India, China and other developing countries face “the spectre of hazardous e-waste mountains” unless they step up action to collect and recycle e-waste, the UN Environment Programme (UNEP) has warned.
As sales of electronic products in India, China and other developing countries are set to rise sharply in the next 10 years, these “e-waste mountains” would have “serious consequences for the environment and public health”, said a report released here during UNEP’s governing council meeting.
The report, “Recycling - from E-Waste to Resources”, used data from 11 developing countries to estimate current and future e-waste generation - which includes old and dilapidated desk and laptop computers, printers, mobile phones, pagers, digital photo and music devices, refrigerators, toys and television sets.

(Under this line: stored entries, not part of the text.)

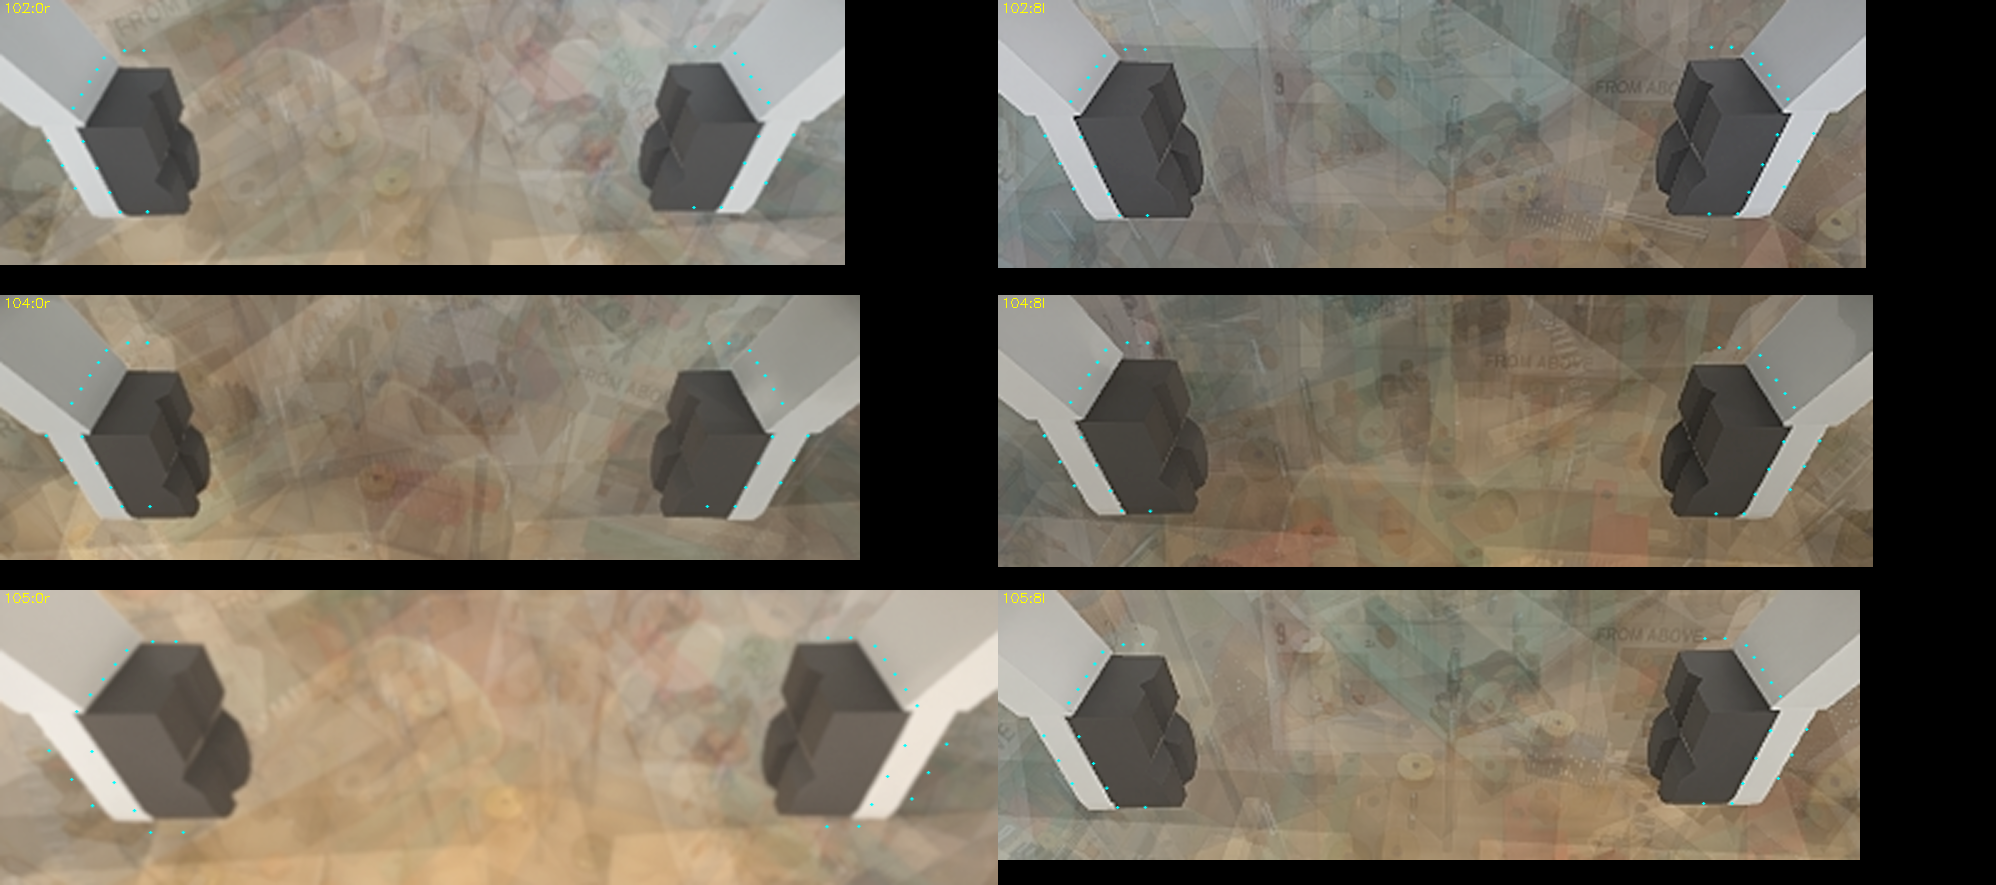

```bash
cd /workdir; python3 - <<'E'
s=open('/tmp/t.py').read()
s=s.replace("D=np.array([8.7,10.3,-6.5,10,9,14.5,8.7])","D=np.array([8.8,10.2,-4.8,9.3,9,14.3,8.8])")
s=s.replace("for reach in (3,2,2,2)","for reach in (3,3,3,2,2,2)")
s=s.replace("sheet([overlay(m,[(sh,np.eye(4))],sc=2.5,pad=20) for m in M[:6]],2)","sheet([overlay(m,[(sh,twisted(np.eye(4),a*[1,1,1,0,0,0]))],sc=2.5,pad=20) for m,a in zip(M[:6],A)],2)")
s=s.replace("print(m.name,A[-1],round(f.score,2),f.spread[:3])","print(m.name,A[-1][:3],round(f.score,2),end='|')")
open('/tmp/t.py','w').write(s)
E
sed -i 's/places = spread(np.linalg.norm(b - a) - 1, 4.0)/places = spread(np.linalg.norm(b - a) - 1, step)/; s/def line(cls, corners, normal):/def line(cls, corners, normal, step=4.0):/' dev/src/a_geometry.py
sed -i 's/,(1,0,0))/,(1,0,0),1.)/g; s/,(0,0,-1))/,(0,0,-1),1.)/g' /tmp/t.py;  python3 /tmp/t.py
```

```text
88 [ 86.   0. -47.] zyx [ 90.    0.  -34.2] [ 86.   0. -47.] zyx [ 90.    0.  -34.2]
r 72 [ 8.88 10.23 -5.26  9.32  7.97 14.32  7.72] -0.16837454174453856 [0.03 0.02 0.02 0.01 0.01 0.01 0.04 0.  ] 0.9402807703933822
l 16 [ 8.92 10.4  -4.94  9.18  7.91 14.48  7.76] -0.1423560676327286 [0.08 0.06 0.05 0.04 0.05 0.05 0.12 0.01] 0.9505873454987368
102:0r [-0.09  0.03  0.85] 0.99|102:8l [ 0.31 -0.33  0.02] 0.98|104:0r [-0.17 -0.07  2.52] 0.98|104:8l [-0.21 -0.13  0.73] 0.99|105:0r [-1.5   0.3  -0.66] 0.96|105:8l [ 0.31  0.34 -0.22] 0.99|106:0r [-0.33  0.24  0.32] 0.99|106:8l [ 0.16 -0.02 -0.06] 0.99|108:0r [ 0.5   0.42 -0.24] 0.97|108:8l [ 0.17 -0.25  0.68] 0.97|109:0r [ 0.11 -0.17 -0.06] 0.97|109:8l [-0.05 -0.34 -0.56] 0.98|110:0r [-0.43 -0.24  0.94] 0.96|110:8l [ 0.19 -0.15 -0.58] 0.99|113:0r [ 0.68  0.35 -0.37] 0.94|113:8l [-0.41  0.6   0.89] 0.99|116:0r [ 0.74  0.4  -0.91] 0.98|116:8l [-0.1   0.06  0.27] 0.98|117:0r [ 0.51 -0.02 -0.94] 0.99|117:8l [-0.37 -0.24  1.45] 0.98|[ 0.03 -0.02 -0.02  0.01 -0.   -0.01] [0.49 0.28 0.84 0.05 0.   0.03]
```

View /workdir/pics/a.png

The report estimates e-waste generation in India now at over 100,000 tonnes a year from refrigerators, 275,000 tonnes from TVs, 56,300 tonnes from personal computers, 4,700 tonnes from printers and 1,700 tonnes from mobile phones
Electronic waste from old computers will jump 500 percent in India, and between 200 and 400 percent in South Africa and China by 2020, the report predicts.
By that same year in India, e-waste from discarded mobile phones will be about 18 times higher than 2007 levels and, in China, seven times higher.
By 2020, e-waste from televisions will be 1.5 to 2 times higher in China and India while in India e-waste from discarded refrigerators will double or triple.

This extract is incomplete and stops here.